C’est clair qu’en étant peu nombreux, on se voit souvent, réunis tous ensemble. Notre terrain de jeu, c’est aussi les kermesses. Ces événements sont une particularité du système belge, et sont ouverts à tous. On partage des moments supplémentaires au sein de l’équipe, qui permettent de se retrouver aussi entre cultures différentes.

Les méthodes d’entraînement sont elles radicalement différentes d’un pays à l’autre ?

A notre niveau, pas tant que ça. Déjà, dans l’équipe, nous n’avons pas d’entraîneur au sens propre du terme. Nous avons la chance d’avoir quelques coureurs expérimentés afin de conseiller les jeunes. Pour ma part je m’appuie sur Lhotellerie et Flahaut, qui possèdent une science de la course supérieure à la mienne. Globalement, on s’entraîne un petit peu plus pour palier le niveau des courses, mais nous ne fonctionnons pas avec un coach nous disant de faire tel ou tel exercice de manière spécifique…

Pouvez vous nous parler de votre programme de courses d’ici la fin de saison ?

Cette semaine, j’ai été sur la kermesse de Berlare. Désormais, je vais faire quelques kermesses en plus ainsi que Putte–Kapellen, mon grand objectif pour la fin de saison !

Parlons désormais d’un sujet un peu plus délicat. Quel est votre avis sur le traitement médiatique et sur la suspicion en terme de dopage, omniprésente ces derniers mois ?

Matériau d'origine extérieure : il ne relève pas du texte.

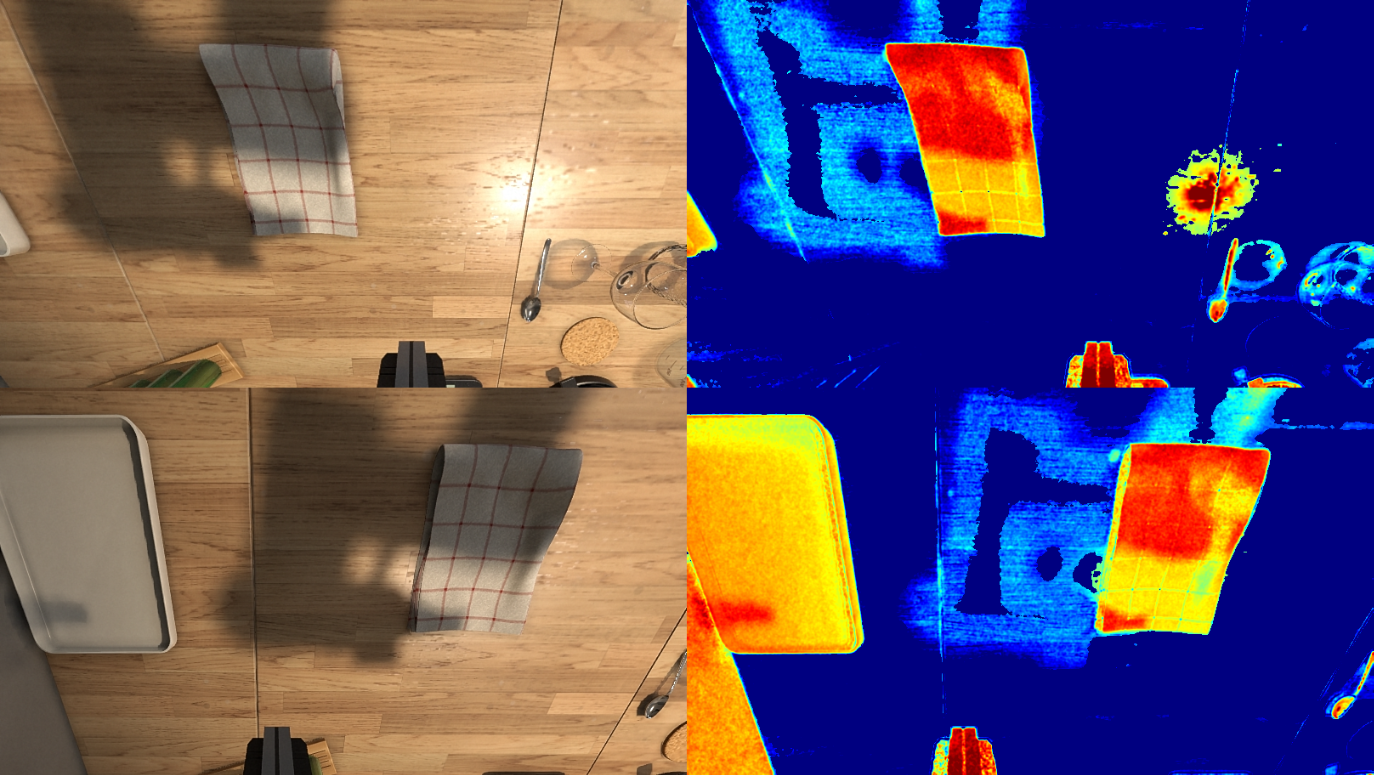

Je pense simplement que suspecter un coureur car il gagne une course, c’est purement stupide. Il faut qu’on nous laisse faire notre métier sur le vélo. Il y a des tricheurs, mais nous on s’y fie pas, c’est pas notre but et on n’a aucun d’intérêt à rentrer là-dedans. Le dopage est présent dans n’importe quel sport, il ne faut pas rêver ! On a énormément parlé de Chris Froome, mais il a gagné le Tour de France, et point barre. Des instances anti-dopage existent depuis maintenant de nombreuses années, et personne n’a prouvé qu’il était dopé. Il faut arrêter avec tout cela.

Certains en font-ils trop à ce sujet ?

Pas vraiment. Quand une affaire éclate, c’est normal qu’elle sorte au grand jour et qu’on en parle, mais il ne faut pas parler de machin contrôlé positif au mois de juillet six mois après. Pourquoi remuer le passé trouble pour enfoncer la nouvelle génération ?

Qu’aimeriez-vous dire de façon générale aux observateurs qui critiquent le cyclisme à cause du dopage ?

Qu’ils regardent le vélo ! Ce qui compte, c’est appuyer sur les pédales, voir des sprints, ressentir quelque chose en voyant des moments forts… Ils ont le droit d’avoir un avis, il n’y a pas de problème là-dessus, et de le défendre, c’est certain. Mais arrêtez de venir sur les course à reculons en sous-entendant qu’on assiste au passage d’un peloton de dopés. Sinon, on tuera le vélo. Il faut qu’ils prennent du plaisir à voir des courses.

Pour en revenir à vous, quelles sont vos ambitions pour la saison prochaine et la suite de votre carrière ?

La saison prochaine, il faudra vraiment que toute l’équipe se concentre sur son début de saison, ce qu’on a raté cette année. Après pour la suite, découvrir une équipe Continentale Pro me ferait énormément plaisir, mais je suis bien où je suis pour le moment, même si revenir en France ne me dérangerait pas non plus. Je suis ouvert, prêt à découvrir d’autres courses. Je rêve forcément de participer à des épreuves World Tour. Mais je préfère prendre petit à petit ce qui vient et obtenir des résultats. Pourquoi pas être un des équipiers des sprinteurs de renom ? Le rôle de poisson pilote ne me gênerait absolument pas. Si j’ai des contacts avec d’autres équipes ? Il y en a toujours, mais je ne peux pas trop vous dire où je serai l’année prochaine.

Le mot de la fin ? Que vous voulez vous ajouter afin que les lecteurs cernent définitivement mieux votre personnalité ?

Je dirais que travailler pour n’importe qui ne me dérange pas. Je sais que le travail finira pas payer, et que je pourrais forcément arriver à jouer ma carte. En clair, je veux simplement vivre mon rêve, faire ce que j’adore, réaliser ma passion sans me prendre la tête. Je vivrais très bien une carrière sans avoir disputé le Tour de France. C’est une épreuve géniale, mais se situant actuellement à des années-lumière de mes capacités.